What I've tried with DBI and fails:

library(DBI)

con <- DBI::dbConnect(odbc::odbc()
                      ,driver = "Teradata"
                      ,DBCName = "name_name"
                      ,host   = "address.here.ok"
                      ,uid    = rstudioapi::askForPassword("Database user")
                      ,pwd    = rstudioapi::askForPassword("Database password"))

Error: Error: nanodbc/nanodbc.cpp:950: 28000: [Teradata][ODBC Teradata Driver][Teradata Database] The UserID, Password or Account is Invalid

con <- DBI::dbConnect(odbc::odbc()
                      ,driver = "Teradata"
                      ,DBCName = "name_name"
                      ,host   = "address.here.ok"
                      ,uid    = rstudioapi::askForPassword("Database user")
                      ,pwd    = rstudioapi::askForPassword("Database password")
                      ,MechanismName = "ldap")

Error: Error: nanodbc/nanodbc.cpp:950: 28000: [Teradata][ODBC Teradata Driver][Teradata Database] The UserID, Password or Account is Invalid

I've seen this error in similar situations when the mechanism is not specified correctly (ldap), so maybe MechanismName is wrong?

I know I can say whatever I like in the connection string and no error is raised so if MechanismName is not the correct way to specify the authentication mechanism I will not have an error returned.

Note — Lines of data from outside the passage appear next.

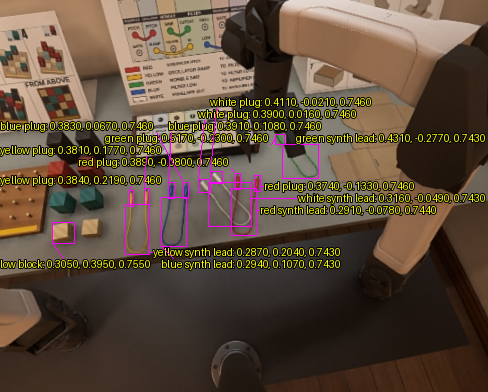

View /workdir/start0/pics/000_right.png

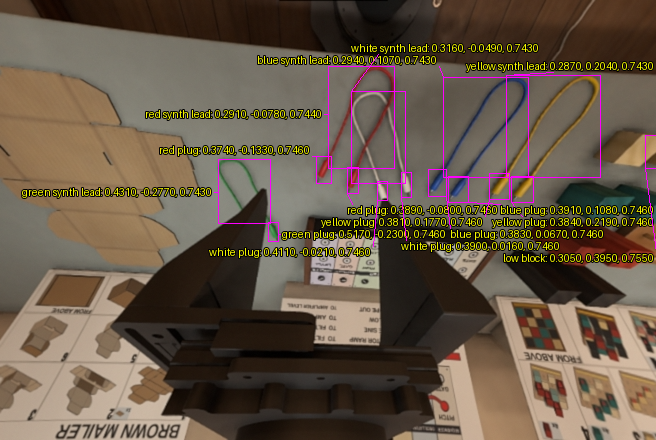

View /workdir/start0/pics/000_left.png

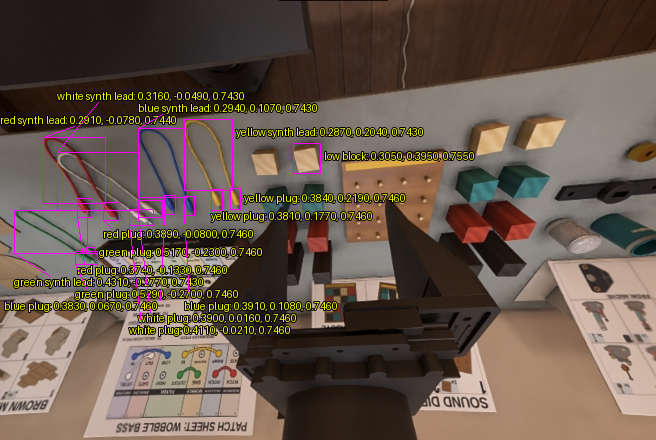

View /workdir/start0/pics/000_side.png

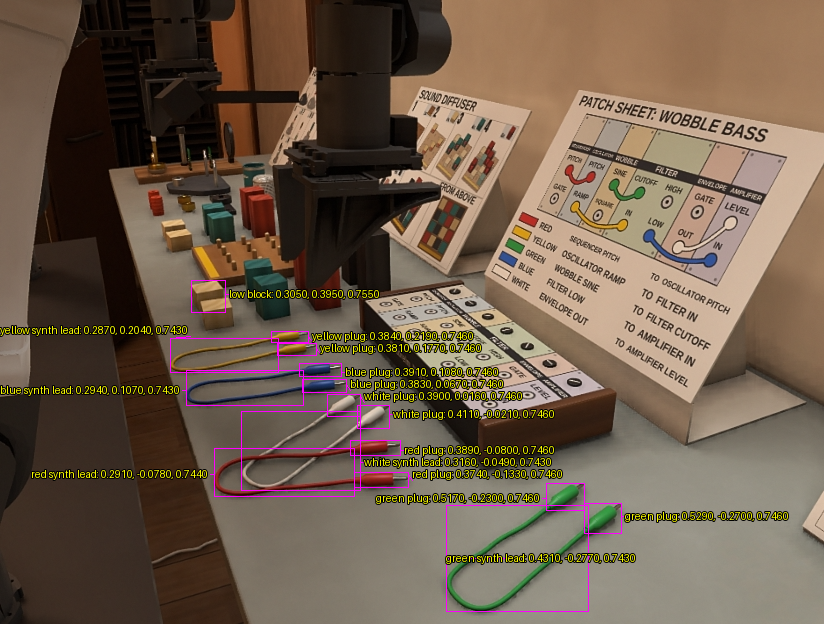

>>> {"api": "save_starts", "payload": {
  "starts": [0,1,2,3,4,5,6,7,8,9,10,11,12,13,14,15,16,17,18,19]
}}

For example:

con <- DBI::dbConnect(odbc::odbc()
                      ,driver = "Teradata"
                      ,DBCName = "name_name"
                      ,host   = "address.here.ok"
                      ,uid    = rstudioapi::askForPassword("Database user")
                      ,pwd    = rstudioapi::askForPassword("Database password")
                      ,MechanismName = "ldap")
                      ,made_up_input = "I like cats"

gives the error: Error: nanodbc/nanodbc.cpp:950: 28000: [Teradata][ODBC Teradata Driver][Teradata Database] The UserID, Password or Account is Invalid

Thanks in advance.

Edit: got idea to use MechanismName from an issue raised in Git

2
Like R, DBI is C-based and speaks ODBC. If it were Java-based, it would speak JDBC. I suggest you test with hard-coded UID and PWD, before using the askForPassword function. That said, I believe you may succeed with DBI::dbConnect(odbc::odbc() ,dsn = "name_name" ,uid = rstudioapi::askForPassword("Username") ,pwd = rstudioapi::askForPassword("Password") ).TallTed
Thanks @TallTed for the explanation as well as solution. Your suggestion worked :). If you want to put it as an answer I'll vote on it, otherwise I'll write up your solution and credit you for it. Cheers! Much appreciated!i_love_chocolate

2 Answers

2
votes

Like R, DBI is C-based and speaks ODBC. If it were Java-based, it would speak JDBC.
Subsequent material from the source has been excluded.